The second example is in the area of separate compilation. Early Ada compilers were slow and the need to optimize compilations was very acute. Fortunately, you can now compile well over 100,000 lines in an hour on a very low cost machine (a 486) so that this is now a problem of the past. But this problem of the past has resulted in the 9X feature of hierarchical libraries.

I will argue that this is again unneeded complexity. First, we have to recognize that current Ada already goes much beyond other languages for separate compilation of interfaces. Other languages such as Turbo Pascal for Windows do allow a form of package - the Pascal units - but the interface and the body are one single text. So you would expect Turbo Pascal compilation to be slow ... except that the compiler is smart enough to distinguish changes to the interface from changes to the implementation. This shows the path: if you still think that the kind of compilation optimization that motivates hierarchical libraries is relevant, you can achieve it by a more sophisticated compiler without need to increase the size of the language. The feature may be well-designed, but it is nevertheless dead weight. In addition, it has been shown to undermine one of the most valuable conceptual assets of Ada: the safety of packages (with unwanted self-proclaimed children getting access to the private part).

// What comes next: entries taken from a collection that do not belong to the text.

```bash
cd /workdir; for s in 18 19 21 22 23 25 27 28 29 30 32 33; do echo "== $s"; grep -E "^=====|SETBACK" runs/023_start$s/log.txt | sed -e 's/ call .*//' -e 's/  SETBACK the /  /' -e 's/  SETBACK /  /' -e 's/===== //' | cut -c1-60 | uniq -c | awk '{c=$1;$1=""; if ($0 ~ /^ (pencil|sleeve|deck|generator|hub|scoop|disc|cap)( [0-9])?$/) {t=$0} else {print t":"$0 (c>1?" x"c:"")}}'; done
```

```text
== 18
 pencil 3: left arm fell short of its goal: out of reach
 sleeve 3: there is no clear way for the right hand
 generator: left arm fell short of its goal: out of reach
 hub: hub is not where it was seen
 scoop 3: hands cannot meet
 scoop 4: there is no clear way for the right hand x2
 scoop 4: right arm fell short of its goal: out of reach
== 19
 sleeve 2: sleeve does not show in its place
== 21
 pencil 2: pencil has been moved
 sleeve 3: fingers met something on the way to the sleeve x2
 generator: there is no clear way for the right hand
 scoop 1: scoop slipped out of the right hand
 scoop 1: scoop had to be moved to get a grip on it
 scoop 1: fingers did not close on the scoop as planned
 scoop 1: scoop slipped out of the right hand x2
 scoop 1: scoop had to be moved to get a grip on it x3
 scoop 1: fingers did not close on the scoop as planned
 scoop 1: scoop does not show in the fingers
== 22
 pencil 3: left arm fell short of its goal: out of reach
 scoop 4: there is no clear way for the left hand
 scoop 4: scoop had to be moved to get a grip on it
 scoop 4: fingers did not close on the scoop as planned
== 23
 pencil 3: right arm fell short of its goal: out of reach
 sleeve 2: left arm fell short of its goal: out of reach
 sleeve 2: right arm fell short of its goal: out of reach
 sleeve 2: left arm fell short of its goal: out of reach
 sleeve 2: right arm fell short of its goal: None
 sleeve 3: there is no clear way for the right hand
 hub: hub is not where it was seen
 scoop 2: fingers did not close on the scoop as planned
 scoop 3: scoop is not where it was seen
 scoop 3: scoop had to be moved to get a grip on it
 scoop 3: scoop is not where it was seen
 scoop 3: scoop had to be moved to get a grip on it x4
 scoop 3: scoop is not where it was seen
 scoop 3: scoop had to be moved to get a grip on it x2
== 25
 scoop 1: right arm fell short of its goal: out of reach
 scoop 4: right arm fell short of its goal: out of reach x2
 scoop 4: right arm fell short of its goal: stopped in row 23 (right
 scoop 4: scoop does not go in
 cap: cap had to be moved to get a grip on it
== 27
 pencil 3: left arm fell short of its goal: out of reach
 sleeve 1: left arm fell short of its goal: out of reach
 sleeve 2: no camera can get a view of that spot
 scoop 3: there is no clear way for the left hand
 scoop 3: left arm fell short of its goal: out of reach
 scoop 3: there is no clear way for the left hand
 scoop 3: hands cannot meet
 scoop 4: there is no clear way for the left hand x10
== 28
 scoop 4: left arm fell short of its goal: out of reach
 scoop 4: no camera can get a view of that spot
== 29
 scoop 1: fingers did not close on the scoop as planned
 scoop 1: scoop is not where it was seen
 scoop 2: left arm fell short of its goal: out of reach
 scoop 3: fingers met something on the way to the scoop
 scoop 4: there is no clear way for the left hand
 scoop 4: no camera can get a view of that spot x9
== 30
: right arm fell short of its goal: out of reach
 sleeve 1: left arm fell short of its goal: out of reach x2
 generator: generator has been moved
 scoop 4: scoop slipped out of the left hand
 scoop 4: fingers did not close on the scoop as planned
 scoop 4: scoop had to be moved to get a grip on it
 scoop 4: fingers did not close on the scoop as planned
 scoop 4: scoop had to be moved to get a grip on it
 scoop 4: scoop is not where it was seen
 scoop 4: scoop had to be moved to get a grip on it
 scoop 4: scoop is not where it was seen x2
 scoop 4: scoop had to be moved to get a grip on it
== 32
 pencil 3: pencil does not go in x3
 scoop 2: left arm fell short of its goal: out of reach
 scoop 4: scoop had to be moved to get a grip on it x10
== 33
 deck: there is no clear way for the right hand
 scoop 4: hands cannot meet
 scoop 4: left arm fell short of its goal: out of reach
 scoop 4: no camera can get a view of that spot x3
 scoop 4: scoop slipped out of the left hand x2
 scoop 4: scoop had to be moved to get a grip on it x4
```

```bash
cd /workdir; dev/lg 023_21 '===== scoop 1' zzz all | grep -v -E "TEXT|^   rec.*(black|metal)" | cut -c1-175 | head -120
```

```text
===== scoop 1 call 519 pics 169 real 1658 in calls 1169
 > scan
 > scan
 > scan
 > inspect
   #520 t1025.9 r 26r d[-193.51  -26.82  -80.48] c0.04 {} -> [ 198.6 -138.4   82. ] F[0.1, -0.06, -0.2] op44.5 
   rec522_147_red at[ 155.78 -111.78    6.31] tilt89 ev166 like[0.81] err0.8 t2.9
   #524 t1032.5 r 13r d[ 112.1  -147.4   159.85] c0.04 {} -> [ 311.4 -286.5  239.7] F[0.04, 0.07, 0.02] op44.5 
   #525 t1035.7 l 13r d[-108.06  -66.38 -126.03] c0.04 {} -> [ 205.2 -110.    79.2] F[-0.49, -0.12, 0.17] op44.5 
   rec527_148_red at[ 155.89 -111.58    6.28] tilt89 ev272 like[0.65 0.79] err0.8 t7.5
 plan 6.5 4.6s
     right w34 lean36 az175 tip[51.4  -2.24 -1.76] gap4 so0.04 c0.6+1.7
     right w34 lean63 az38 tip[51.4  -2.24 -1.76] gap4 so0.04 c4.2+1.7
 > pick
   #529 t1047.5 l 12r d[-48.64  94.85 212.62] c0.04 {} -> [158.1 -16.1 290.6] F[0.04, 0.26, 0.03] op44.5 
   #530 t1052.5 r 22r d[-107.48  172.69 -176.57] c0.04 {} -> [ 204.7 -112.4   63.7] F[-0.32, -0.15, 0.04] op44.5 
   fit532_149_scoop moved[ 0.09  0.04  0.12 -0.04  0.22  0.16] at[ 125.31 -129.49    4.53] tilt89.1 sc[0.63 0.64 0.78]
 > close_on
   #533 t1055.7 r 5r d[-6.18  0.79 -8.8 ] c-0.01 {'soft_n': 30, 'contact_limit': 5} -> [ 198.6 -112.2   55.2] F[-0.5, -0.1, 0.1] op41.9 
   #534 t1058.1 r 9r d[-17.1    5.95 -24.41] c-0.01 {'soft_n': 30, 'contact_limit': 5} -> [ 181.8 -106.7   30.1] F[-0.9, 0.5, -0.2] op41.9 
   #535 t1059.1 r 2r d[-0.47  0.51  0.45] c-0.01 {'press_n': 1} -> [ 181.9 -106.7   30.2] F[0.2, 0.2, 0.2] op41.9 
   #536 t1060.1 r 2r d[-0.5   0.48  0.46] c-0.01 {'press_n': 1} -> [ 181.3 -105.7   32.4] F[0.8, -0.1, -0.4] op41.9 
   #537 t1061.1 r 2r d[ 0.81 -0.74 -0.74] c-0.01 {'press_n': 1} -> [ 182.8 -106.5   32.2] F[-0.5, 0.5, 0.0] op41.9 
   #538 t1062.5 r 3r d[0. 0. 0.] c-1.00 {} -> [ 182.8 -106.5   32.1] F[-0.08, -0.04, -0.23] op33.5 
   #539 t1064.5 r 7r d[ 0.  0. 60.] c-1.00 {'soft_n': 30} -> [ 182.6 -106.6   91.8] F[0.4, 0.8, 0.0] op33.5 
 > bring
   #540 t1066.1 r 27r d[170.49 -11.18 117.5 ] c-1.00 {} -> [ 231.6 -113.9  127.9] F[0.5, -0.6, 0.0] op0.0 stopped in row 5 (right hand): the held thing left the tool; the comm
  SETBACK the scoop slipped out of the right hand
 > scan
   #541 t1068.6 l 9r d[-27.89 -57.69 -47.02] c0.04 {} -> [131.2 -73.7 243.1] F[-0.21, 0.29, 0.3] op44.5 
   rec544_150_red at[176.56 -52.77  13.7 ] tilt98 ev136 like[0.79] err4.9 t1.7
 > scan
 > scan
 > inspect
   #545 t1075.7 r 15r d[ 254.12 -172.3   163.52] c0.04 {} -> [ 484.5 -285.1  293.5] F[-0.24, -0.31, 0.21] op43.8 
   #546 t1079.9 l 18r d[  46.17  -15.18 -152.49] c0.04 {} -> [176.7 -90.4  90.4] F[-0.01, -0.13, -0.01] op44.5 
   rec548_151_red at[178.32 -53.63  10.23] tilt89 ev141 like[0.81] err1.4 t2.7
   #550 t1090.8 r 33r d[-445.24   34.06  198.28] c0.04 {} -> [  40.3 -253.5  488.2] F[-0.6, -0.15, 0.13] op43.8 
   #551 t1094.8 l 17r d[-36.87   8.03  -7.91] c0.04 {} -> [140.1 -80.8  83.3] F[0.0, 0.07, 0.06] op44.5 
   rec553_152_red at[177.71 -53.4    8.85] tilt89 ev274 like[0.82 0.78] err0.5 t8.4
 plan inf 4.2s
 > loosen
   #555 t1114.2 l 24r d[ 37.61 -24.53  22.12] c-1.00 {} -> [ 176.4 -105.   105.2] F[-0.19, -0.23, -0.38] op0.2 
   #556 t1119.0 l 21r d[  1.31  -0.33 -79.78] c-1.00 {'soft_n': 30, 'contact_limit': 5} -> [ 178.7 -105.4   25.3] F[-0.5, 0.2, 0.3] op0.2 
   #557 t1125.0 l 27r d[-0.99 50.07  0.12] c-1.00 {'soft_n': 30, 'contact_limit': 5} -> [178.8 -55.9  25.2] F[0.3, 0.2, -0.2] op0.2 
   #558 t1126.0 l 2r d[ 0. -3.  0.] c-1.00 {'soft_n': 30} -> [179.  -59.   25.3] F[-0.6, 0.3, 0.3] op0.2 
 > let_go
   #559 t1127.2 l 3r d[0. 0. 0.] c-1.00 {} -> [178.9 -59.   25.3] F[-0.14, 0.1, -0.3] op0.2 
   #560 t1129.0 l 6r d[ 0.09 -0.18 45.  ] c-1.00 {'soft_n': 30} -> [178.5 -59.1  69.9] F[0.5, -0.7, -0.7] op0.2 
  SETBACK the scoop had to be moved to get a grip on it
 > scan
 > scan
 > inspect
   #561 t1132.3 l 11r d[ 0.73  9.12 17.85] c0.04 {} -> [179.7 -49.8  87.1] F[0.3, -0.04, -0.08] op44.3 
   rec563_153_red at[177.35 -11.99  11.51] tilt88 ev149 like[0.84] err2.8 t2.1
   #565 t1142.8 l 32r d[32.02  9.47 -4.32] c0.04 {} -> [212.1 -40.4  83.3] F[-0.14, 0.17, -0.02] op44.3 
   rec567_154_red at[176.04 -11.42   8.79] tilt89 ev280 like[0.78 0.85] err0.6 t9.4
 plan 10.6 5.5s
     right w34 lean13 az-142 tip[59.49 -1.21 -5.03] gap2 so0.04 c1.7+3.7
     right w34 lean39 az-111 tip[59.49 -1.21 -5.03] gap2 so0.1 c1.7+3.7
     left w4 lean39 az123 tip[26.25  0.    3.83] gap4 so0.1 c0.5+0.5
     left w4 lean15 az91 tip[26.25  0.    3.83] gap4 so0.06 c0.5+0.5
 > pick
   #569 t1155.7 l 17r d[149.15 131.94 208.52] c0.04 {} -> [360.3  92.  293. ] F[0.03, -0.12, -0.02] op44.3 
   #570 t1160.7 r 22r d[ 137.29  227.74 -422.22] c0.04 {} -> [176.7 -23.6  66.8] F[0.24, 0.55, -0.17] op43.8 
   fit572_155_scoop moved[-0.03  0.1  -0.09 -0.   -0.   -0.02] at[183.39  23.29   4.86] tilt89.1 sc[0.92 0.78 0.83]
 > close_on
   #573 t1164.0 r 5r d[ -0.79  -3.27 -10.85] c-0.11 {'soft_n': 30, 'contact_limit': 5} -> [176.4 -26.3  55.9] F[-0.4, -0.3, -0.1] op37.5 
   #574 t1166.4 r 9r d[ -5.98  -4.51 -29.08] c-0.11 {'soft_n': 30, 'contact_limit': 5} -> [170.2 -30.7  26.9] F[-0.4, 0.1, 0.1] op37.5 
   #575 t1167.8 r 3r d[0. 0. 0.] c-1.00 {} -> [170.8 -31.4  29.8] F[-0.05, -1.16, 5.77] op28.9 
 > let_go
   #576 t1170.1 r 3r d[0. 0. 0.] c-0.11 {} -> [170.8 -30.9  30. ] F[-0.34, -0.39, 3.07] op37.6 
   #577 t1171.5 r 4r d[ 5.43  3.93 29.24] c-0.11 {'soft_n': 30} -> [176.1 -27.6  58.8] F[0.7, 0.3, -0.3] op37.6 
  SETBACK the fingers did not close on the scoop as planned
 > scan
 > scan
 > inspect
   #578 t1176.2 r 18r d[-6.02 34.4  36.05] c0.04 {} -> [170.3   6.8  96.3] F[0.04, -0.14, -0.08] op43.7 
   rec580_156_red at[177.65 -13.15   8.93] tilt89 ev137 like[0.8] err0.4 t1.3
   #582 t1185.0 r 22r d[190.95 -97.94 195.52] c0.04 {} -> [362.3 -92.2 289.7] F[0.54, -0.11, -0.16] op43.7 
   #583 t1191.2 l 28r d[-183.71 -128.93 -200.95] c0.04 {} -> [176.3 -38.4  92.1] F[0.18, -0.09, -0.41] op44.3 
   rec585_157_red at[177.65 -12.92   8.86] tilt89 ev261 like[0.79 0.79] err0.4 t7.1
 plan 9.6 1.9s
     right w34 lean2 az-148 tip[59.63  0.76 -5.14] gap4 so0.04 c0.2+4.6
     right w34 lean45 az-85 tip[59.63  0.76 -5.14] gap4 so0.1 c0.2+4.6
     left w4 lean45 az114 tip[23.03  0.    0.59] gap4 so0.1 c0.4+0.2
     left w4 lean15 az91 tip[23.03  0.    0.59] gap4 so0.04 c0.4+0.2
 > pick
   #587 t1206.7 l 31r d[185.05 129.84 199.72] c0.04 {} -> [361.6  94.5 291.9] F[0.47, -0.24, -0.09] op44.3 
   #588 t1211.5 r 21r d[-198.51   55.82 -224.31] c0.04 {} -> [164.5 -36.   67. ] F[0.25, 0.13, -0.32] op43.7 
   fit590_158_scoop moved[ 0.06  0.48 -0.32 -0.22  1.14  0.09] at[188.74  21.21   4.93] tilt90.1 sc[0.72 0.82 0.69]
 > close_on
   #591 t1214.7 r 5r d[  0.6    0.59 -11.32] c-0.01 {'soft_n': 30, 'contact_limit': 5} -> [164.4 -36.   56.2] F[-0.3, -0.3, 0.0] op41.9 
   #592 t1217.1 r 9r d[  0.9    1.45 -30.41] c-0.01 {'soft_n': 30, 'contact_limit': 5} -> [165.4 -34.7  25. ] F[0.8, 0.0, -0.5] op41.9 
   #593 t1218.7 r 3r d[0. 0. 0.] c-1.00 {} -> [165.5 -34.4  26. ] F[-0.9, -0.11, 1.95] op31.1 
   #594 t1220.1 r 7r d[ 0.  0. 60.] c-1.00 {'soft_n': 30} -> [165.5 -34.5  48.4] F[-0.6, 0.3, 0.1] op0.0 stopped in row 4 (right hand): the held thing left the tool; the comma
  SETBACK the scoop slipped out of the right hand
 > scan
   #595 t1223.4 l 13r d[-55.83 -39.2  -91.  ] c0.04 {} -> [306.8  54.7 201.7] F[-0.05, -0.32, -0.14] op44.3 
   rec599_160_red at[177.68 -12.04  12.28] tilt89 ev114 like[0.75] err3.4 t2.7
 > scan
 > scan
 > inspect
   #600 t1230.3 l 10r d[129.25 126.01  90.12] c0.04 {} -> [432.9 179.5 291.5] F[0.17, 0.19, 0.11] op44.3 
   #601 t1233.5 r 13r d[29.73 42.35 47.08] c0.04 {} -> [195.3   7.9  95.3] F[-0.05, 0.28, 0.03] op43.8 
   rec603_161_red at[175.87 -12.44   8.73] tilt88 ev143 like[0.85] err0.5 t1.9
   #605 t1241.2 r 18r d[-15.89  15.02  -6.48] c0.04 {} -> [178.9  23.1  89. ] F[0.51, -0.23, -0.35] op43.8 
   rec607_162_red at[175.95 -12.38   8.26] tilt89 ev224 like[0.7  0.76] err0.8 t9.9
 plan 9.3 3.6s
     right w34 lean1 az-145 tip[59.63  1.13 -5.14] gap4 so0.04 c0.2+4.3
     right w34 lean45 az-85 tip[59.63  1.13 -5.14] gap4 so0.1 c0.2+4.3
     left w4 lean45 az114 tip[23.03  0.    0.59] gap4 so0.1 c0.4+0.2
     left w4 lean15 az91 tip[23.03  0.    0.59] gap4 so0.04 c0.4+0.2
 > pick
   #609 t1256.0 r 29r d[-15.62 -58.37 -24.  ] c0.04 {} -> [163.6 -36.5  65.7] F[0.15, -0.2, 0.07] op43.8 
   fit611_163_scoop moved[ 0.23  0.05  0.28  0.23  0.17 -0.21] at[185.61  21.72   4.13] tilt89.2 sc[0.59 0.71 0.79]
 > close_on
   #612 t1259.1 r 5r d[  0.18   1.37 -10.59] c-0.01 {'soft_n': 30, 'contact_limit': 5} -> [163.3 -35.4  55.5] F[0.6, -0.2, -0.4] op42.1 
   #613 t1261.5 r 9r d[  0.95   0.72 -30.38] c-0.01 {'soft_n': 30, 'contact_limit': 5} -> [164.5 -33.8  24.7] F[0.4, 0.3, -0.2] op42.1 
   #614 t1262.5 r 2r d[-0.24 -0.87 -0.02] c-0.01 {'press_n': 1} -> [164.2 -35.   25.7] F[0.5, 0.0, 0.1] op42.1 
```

The fact that a feature is well designed does not mean that it has to be part of the language: designing the architecture of a programming language is about choice and responsible choice is always "either/or", rarely "all of". Failing to choose will mean more to learn, more to implement, less efficiency, and less chances for Ada to succeed.

Conclusion

I have certainly hesitated before sending this open letter. Some very good friends have expressed concerns about possible negative impact on Ada. Clearly, my present assessment of the situation is quite different and I think that the 9X program requires a very substantial reorientation to succeed: I see more risk in continuing in the present course than in attempting a courageous reorientation.

Others who share my concerns have reacted on the assumption that, anyway, it is too late. My hope is that this is not the case, and my belief is that the current plans and schedules are unrealistic to the degree that a reorientation is the only way to achieve something in a reasonable time. In 1981, Larry Druffel sponsored a parallel group - Emilion - to study an alternative. This could be an example to follow.

In acknowledgment of the fact that it has not been possible for me to make an effective contribution, and also in view of my reluctance to be associated with something whose complexity I disapprove and whose aesthetics I can neither see nor share, I will no longer participate to Distinguished Reviewers meetings and would like my name to be removed from the list. I will see if I can be more effective from outside the group (for that matter, I would like to be on the list of Volunteer Reviewers).

I was looking forward to be one of those promoting 9X but this does not appear to be possible at the present time.